In this tutorial, you will learn how to configure and use the External Secrets Operator. External Secrets Operator is a Kubernetes operator that integrates external secret management systems like AWS Secrets Manager, HashiCorp Vault, Google Secrets Manager, Azure Key Vault and many more. The operator reads information from external APIs and automatically injects the values into a Kubernetes Secret. You will be installing and configuring Vault server on an external DO Droplet.

The goal of External Secrets Operator is to synchronize secrets from external APIs into Kubernetes. ESO is a collection of custom API resources - ExternalSecret, SecretStore and ClusterSecretStore that provide a user-friendly abstraction for the external API that stores and manages the lifecycle of the secrets for you.

If you are using an external secrets manager to handle sensitive data then ESO if the way to go. Examples of secrets managers include HashiCorp Vault, AWS Secrets Manager, IBM Secrets Manager, Azure Key Vault, Akeyless, Google Secrets Manager, etc. To get secrets from you secrets manager into your cluster is by using the External Secrets Operator, a Kubernetes operator that enables you to integrate and read values from your external secrets management system and insert them as Secrets in your cluster. On the other hand if you are not using an external secrets manager you can use Sealed Secrets to handle sensitive data. Sealed Secrets allow for “one-way” encryption of your Kubernetes Secrets and can only be decrypted by the Sealed Secrets controller running in your target cluster. This mechanism is based on public-key encryption, a form of cryptography consisting of a public key and a private key pair. One can be used for encryption, and only the other key can be used to decrypt what was encrypted. To use Sealed Secrets, you have to deploy the controller to your target cluster and download the kubeseal CLI tool.

External Operator Architecture

External Secrets Operator Architecture

Table of contents

Prerequisites

To complete this tutorial, you will need:

  1. A Git client, for cloning the Starter Kit repository.
  2. Helm, for installing the Loki stack chart.
  3. Kubectl, for Kubernetes interaction.
  4. A text editor with YAML lint support, for example: Visual Studio Code.
  5. Vault sever installed on a DO Droplet as explained in this article. Please install the Vault sever on the same VPC Network as the Kubernetes droplet for easier access via private address.

Note: Please make sure that you replace the vault version in the packer template.json from 1.8.4 to 1.11.3. That is specified in the provisioner block on line 16. Change it from:

"curl -L https://releases.hashicorp.com/vault/1.8.4/vault_1.8.4_linux_amd64.zip -o vault.zip"

to

"curl -L https://releases.hashicorp.com/vault/1.11.3/vault_1.11.3_linux_amd64.zip -o vault.zip"

Step 1 - Understanding External Secrets Operator

The External Secrets Operator extends Kubernetes with Custom Resources, which define where secrets live and how to synchronize them. The controller fetches secrets from an external API and creates Kubernetes secrets. If the secret from the external API changes, the controller will reconcile the state in the cluster and update the secrets accordingly.

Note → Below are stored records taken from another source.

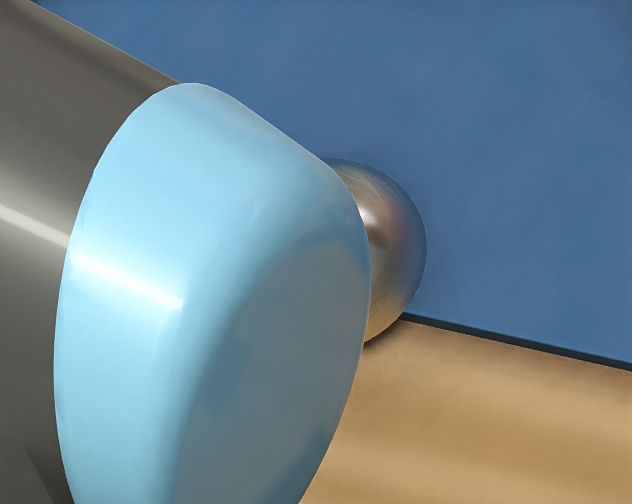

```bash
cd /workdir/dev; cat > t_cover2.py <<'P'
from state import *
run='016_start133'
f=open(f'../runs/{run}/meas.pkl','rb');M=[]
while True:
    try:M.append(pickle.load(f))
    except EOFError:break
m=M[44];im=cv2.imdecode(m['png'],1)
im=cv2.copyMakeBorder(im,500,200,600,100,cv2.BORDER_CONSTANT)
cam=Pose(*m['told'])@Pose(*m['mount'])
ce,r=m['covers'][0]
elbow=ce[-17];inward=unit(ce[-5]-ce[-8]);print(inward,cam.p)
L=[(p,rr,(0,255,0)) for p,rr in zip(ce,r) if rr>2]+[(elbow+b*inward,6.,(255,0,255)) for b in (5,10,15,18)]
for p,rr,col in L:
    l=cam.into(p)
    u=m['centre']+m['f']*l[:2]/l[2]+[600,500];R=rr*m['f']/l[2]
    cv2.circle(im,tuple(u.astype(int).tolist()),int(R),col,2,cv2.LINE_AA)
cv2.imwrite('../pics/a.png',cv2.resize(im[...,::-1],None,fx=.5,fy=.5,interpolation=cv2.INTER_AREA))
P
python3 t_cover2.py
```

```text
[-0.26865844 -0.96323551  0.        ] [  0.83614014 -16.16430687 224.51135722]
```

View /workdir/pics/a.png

The External Secrets Operator uses the following CRDs:

  • Secret Store - the idea behind the SecretStore resource is to separate concerns of authentication/access and the actual Secret and configuration needed for workloads. The ExternalSecret specifies what to fetch, the SecretStore specifies how to access. This resource is namespaced.
  • Cluster Secret Store - The ClusterSecretStore is a global, cluster-wide SecretStore that can be referenced from all namespaces. You can use it to provide a central gateway to your secret provider.
  • External Secret - An ExternalSecret declares what data to fetch. It has a reference to a SecretStore which knows how to access that data. The controller uses that ExternalSecret as a blueprint to create secrets.

During this guide you will be using Hashicorp Vault as a provider for secrets management. Vault itself implements lots of different secret engines. ESO only supports the KV Secrets Engine.

Step 2 - Configuring the Vault Server

Note:

The vault server in this chapter is for development/demonstration purposes only.

HashiCorp Vault is an identity-based secrets and encryption management system. A secret is anything that you want to tightly control access to, such as API encryption keys, passwords, and certificates. Vault provides encryption services that are gated by authentication and authorization methods. Using Vault’s UI, CLI, or HTTP API, access to secrets and other sensitive data can be securely stored and managed, tightly controlled (restricted), and auditable.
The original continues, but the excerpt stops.